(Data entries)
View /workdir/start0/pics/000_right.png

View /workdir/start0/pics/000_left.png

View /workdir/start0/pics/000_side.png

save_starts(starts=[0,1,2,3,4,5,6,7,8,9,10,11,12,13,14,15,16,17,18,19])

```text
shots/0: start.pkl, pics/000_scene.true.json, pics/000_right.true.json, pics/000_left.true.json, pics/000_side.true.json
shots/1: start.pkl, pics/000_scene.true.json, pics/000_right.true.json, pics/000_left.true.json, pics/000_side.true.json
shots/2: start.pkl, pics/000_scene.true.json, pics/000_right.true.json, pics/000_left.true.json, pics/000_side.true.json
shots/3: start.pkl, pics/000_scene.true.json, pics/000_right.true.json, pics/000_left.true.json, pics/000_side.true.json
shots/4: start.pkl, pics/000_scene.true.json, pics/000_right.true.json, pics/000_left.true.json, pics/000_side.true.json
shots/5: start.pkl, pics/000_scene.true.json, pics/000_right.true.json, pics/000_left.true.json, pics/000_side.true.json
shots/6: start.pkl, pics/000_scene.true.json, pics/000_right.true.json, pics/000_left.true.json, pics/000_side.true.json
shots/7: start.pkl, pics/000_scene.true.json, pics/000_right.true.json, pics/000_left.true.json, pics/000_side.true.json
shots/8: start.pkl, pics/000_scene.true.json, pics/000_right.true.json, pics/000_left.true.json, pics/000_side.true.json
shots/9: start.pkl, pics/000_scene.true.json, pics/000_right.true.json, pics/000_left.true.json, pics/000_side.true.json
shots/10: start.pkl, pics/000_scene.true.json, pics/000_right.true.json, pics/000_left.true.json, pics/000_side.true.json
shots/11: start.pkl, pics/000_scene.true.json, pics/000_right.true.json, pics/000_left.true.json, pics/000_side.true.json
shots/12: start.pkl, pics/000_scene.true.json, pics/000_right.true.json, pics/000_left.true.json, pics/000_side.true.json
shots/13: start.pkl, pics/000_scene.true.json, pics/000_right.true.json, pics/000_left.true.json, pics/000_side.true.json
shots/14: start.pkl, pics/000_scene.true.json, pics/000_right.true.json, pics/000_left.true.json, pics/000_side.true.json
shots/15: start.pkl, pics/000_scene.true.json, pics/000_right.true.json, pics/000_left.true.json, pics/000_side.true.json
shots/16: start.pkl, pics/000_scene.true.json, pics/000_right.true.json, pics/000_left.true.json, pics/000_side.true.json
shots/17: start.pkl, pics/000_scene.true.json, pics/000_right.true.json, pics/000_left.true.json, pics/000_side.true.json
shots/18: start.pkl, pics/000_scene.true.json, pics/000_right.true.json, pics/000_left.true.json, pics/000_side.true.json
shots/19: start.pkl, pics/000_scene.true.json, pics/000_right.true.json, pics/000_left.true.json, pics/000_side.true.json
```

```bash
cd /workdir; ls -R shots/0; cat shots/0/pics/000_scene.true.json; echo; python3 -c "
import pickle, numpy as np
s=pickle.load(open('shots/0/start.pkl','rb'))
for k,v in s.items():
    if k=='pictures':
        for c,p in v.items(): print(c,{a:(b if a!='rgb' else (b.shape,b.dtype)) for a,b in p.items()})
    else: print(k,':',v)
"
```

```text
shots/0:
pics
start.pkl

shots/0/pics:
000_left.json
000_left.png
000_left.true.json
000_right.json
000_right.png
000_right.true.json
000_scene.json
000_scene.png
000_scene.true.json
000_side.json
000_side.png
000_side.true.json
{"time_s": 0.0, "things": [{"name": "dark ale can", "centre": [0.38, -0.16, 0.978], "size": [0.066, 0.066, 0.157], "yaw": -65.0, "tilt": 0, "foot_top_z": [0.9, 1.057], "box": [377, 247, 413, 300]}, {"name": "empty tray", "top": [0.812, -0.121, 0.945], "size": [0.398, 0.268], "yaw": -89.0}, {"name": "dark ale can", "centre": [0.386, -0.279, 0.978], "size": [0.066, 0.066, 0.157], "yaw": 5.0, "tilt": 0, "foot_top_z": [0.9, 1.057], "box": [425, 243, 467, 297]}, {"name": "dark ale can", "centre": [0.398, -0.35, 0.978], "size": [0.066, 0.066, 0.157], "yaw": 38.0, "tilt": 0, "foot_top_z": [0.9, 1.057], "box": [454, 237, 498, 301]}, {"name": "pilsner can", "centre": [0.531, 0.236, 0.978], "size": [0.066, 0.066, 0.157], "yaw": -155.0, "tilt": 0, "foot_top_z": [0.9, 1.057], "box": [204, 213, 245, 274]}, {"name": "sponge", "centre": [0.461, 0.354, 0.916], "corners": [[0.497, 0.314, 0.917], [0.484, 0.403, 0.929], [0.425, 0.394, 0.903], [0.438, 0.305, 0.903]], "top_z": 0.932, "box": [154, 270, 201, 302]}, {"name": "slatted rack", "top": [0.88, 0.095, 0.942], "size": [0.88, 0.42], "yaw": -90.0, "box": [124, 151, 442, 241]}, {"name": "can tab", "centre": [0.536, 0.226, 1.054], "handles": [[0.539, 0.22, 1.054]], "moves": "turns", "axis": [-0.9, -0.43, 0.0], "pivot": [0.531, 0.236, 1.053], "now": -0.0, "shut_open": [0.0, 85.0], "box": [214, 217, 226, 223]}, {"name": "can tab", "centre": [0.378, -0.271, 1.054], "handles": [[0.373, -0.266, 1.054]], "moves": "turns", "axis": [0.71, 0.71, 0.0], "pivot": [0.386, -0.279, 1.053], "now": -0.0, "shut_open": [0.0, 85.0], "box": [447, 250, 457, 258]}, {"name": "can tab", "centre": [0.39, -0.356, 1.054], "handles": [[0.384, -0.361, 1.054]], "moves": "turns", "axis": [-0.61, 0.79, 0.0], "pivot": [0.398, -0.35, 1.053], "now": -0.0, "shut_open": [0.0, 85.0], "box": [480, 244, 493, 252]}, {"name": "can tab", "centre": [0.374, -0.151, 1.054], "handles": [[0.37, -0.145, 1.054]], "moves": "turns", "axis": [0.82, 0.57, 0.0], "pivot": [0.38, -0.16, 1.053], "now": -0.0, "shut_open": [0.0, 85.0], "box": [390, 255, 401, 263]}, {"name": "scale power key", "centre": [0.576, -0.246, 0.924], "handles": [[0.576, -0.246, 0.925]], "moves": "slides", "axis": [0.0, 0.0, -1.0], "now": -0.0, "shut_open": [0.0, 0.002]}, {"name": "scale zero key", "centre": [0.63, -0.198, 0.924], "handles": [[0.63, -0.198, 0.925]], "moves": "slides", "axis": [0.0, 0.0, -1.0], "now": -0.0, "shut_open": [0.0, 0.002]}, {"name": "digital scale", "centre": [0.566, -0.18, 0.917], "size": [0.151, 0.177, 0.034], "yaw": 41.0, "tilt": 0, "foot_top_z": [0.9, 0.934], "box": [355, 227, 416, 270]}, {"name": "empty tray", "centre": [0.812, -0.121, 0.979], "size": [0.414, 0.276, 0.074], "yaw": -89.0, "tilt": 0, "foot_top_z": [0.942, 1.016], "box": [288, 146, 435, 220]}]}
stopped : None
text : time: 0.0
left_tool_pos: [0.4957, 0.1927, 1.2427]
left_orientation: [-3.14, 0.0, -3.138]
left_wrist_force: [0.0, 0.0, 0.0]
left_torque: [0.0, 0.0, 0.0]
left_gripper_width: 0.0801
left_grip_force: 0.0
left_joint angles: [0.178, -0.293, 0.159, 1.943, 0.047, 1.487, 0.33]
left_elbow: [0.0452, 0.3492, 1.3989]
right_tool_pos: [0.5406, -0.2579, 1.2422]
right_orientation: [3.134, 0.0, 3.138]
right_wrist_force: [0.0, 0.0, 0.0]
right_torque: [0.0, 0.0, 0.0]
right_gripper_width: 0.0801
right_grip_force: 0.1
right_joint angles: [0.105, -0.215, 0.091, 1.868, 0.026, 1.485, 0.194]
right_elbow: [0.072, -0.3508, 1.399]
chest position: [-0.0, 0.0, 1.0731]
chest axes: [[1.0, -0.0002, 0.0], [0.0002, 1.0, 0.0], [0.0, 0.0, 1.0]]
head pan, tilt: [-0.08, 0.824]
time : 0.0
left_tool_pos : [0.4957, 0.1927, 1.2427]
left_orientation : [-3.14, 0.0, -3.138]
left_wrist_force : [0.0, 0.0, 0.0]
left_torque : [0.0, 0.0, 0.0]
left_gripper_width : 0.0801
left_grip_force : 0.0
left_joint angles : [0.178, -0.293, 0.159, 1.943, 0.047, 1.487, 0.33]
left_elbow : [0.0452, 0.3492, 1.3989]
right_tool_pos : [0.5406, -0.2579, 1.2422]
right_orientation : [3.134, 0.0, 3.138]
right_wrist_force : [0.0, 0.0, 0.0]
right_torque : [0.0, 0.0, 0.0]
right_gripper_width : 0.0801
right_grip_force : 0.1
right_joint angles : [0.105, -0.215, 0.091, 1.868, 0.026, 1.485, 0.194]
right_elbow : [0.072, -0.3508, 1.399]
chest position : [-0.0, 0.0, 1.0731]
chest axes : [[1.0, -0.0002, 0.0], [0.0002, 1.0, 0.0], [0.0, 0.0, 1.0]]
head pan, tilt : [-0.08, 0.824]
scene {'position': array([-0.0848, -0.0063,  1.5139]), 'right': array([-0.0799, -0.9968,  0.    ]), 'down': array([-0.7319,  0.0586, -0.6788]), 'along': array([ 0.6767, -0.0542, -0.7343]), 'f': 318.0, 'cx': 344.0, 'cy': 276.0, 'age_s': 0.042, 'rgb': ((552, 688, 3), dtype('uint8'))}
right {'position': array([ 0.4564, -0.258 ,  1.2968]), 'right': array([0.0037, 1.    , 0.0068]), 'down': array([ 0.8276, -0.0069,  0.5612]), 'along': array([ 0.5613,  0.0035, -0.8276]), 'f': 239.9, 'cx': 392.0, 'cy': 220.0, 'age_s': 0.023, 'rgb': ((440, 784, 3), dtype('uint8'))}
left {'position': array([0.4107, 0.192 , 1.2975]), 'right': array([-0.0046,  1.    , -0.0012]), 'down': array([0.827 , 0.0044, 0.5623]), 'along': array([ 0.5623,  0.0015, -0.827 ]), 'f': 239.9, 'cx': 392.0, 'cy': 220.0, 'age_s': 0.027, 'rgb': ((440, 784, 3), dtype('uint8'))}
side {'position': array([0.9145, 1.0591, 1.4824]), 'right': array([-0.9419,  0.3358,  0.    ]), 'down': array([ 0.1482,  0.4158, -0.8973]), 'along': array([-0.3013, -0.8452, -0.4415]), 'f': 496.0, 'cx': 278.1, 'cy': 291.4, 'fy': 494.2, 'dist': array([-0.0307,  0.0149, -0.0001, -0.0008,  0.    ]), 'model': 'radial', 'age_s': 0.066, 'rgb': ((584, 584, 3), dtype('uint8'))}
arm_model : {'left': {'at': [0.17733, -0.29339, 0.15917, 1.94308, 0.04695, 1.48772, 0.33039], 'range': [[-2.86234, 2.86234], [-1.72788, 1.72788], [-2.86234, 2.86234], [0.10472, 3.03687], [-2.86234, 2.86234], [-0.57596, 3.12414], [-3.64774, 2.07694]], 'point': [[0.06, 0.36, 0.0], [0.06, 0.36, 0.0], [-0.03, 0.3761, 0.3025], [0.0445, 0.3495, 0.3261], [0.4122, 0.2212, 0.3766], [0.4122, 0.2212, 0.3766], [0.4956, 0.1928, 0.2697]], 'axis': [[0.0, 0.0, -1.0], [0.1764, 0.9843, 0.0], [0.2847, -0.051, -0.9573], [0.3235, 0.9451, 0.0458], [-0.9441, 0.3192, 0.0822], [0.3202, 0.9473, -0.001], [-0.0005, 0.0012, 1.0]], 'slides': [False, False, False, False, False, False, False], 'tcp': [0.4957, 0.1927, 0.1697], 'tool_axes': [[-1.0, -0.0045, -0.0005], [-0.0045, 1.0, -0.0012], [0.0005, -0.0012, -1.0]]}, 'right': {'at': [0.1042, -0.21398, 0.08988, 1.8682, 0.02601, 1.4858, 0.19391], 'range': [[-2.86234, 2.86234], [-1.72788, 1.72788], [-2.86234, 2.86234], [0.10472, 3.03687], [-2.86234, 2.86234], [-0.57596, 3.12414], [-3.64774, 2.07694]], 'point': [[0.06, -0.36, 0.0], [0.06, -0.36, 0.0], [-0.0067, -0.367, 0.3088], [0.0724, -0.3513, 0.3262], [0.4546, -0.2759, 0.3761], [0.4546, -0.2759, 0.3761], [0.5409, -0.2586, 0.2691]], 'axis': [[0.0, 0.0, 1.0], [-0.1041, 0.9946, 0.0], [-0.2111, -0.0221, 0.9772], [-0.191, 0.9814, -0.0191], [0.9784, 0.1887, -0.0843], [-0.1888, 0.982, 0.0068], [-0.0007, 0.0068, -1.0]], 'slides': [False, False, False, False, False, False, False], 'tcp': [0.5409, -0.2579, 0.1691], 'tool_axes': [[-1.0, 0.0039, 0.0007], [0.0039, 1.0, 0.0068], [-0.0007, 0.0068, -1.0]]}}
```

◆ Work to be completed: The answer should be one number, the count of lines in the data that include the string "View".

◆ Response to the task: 3